Holly Bank and Hilton Main Colliery Railway :: Shared Description
The Holly Bank Colliery Company Limited was formed in 1891 taking over from the Essington Wood Colliery situated behind the Mitre Inn on Bursnips Road in Essington. A new shaft was sunk near Featherstone in 1920 to access reserves that were remote from the existing access. As further shafts were sunk Hilton Main took over production from Holly Bank and underground work at the mine ceased in the recession following the 'General Strike' in 1927.

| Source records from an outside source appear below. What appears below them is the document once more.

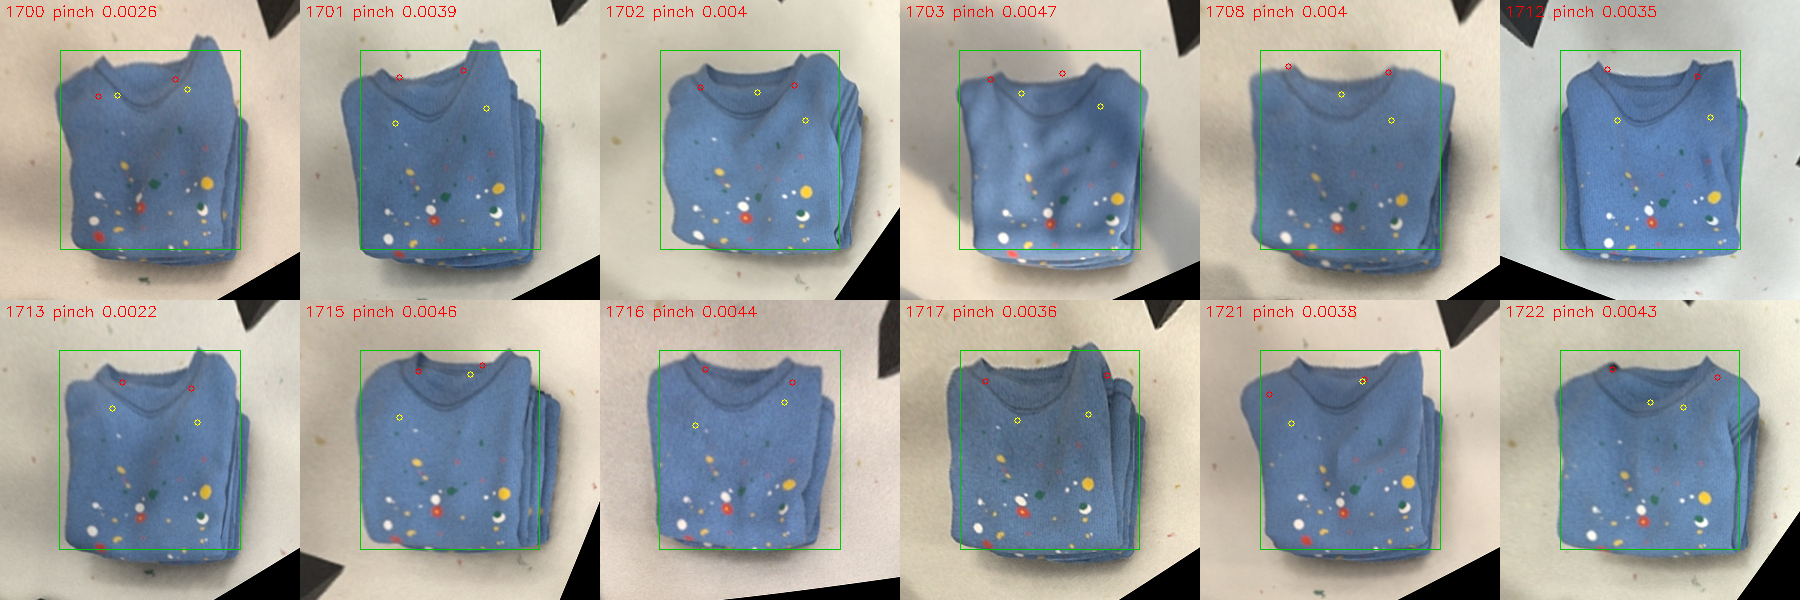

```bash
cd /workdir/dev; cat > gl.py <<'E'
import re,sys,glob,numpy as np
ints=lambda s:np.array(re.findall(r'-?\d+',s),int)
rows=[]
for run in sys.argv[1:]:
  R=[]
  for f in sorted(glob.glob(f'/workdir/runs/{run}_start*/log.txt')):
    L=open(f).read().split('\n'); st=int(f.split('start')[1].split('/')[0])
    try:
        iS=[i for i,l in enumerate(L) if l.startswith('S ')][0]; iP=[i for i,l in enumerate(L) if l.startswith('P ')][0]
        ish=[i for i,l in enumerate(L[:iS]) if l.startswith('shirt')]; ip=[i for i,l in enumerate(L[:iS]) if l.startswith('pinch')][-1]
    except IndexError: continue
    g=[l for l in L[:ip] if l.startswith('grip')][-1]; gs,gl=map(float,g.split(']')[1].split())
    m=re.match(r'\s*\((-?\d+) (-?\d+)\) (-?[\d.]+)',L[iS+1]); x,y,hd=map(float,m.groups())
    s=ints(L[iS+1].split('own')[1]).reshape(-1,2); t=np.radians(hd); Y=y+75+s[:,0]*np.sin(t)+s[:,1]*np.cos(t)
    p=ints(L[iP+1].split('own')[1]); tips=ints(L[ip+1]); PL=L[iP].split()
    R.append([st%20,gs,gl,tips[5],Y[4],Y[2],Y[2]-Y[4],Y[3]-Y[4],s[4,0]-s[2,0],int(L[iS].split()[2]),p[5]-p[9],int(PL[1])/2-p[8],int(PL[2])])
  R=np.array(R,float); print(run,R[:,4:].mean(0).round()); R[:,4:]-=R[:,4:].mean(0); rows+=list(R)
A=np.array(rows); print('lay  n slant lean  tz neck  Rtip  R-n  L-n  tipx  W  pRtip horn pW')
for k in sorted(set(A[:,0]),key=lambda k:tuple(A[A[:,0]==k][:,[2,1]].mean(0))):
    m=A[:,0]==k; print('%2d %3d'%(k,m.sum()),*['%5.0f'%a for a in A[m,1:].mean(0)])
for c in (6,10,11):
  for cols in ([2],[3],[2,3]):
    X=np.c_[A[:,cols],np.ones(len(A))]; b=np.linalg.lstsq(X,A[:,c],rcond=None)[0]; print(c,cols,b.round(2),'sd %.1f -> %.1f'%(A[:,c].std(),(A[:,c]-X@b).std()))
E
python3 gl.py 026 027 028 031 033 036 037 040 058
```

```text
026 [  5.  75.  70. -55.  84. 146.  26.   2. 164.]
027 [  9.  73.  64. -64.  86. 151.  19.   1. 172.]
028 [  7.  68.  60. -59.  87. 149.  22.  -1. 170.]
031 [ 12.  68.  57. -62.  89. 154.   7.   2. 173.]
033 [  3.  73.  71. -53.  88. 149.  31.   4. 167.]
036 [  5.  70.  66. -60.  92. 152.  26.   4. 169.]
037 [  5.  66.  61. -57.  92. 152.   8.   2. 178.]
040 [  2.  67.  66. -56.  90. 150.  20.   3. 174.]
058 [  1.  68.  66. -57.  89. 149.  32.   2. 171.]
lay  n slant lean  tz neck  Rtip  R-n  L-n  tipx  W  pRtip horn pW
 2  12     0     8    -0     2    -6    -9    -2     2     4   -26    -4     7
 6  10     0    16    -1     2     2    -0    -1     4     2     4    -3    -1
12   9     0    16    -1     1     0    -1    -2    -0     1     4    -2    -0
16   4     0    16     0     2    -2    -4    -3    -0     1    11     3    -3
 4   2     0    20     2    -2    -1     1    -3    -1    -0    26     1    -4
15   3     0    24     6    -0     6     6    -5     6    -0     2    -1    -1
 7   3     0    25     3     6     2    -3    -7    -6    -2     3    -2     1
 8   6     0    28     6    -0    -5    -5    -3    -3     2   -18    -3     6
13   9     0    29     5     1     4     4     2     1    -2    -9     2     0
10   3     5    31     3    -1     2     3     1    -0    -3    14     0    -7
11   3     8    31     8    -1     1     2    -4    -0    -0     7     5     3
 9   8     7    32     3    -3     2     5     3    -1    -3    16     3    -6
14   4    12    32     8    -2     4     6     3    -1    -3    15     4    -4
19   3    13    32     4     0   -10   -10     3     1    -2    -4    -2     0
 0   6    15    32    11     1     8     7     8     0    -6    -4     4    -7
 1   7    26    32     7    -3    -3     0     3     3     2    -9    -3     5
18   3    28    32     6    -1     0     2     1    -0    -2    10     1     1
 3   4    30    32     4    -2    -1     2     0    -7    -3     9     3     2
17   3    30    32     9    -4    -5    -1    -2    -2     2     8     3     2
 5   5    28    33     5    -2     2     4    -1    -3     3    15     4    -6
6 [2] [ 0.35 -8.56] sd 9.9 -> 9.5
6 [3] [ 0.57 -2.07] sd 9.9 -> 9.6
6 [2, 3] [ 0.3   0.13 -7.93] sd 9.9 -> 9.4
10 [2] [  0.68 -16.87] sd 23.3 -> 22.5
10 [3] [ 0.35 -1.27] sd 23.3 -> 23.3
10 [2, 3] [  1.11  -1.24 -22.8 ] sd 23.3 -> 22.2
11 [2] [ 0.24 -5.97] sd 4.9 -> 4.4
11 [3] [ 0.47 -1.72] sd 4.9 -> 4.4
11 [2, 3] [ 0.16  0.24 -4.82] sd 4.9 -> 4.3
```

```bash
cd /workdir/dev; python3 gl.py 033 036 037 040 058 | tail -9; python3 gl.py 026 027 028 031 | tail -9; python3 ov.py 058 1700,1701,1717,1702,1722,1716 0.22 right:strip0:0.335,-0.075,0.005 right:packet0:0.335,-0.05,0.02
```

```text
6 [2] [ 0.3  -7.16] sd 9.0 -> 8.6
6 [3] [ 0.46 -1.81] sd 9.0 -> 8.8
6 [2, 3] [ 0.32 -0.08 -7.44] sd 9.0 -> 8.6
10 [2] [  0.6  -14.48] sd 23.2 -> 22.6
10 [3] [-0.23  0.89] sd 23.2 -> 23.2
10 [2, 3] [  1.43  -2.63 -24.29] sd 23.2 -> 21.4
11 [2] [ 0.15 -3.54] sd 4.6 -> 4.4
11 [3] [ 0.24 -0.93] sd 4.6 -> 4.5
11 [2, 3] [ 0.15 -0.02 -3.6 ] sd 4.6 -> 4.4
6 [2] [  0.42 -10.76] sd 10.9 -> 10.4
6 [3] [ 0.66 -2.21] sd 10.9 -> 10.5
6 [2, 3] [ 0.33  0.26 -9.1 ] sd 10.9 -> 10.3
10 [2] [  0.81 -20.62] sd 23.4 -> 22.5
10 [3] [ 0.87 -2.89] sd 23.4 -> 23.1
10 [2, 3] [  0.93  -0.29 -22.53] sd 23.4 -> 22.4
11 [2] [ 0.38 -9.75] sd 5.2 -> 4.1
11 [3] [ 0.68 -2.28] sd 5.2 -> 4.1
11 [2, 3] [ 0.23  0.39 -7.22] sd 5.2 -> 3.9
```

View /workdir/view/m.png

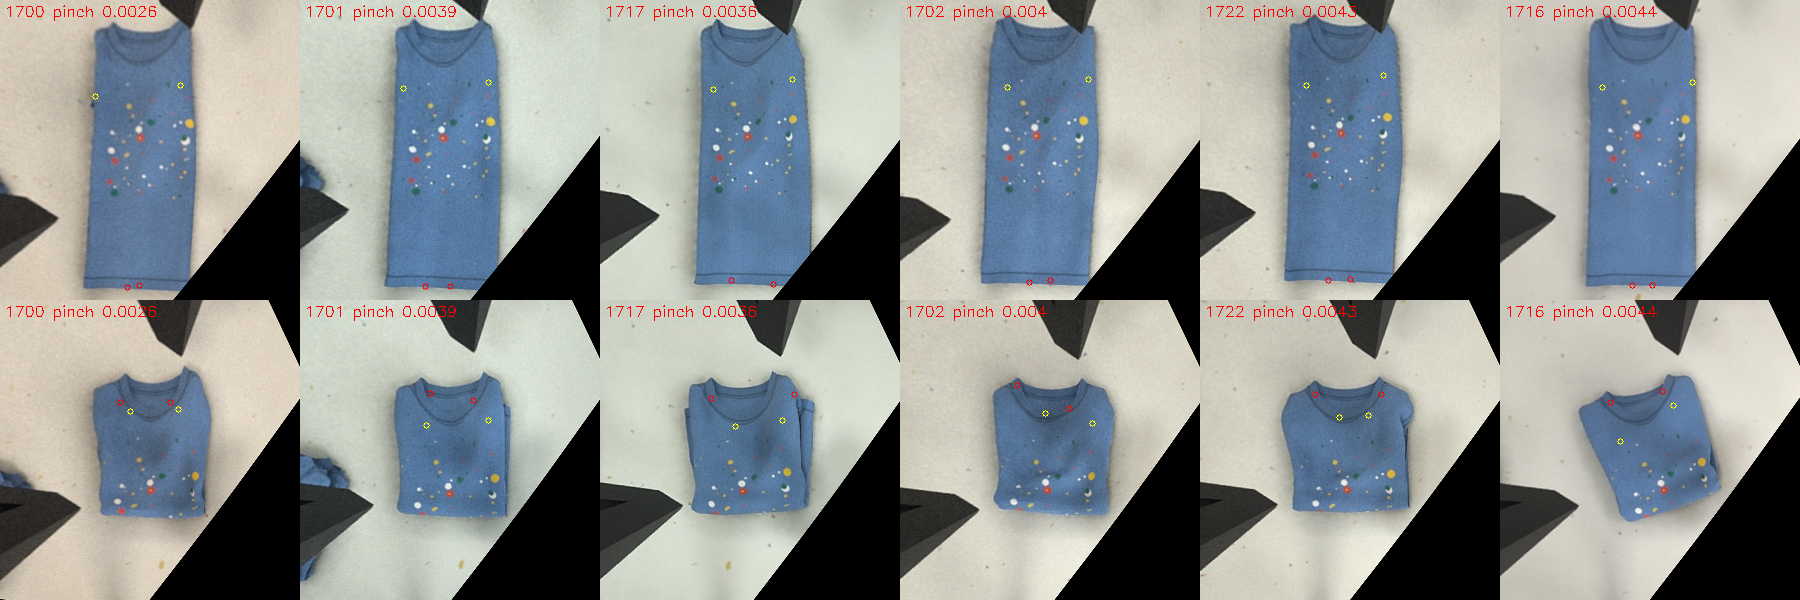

Hilton Main Colliery commenced production in 1924 with output of around 350000 tons. The pit remained in production until 1968 when local faulting of the 'Eight Foot' seam made extraction of the coal using modern mechanised face production uneconomic. Estimated reserves at the time were some 74 million tons.
Output from the Essington Wood Colliery had been taken by tramway to the Wyrley and Essington Canal or Lord Hay's Branch of the canal. Being near the summit level the canal suffered from lack of water.
In 1875 an alternative rail connection was built to the recently opened Walsall to Cannock Branch of the London & North West Railway.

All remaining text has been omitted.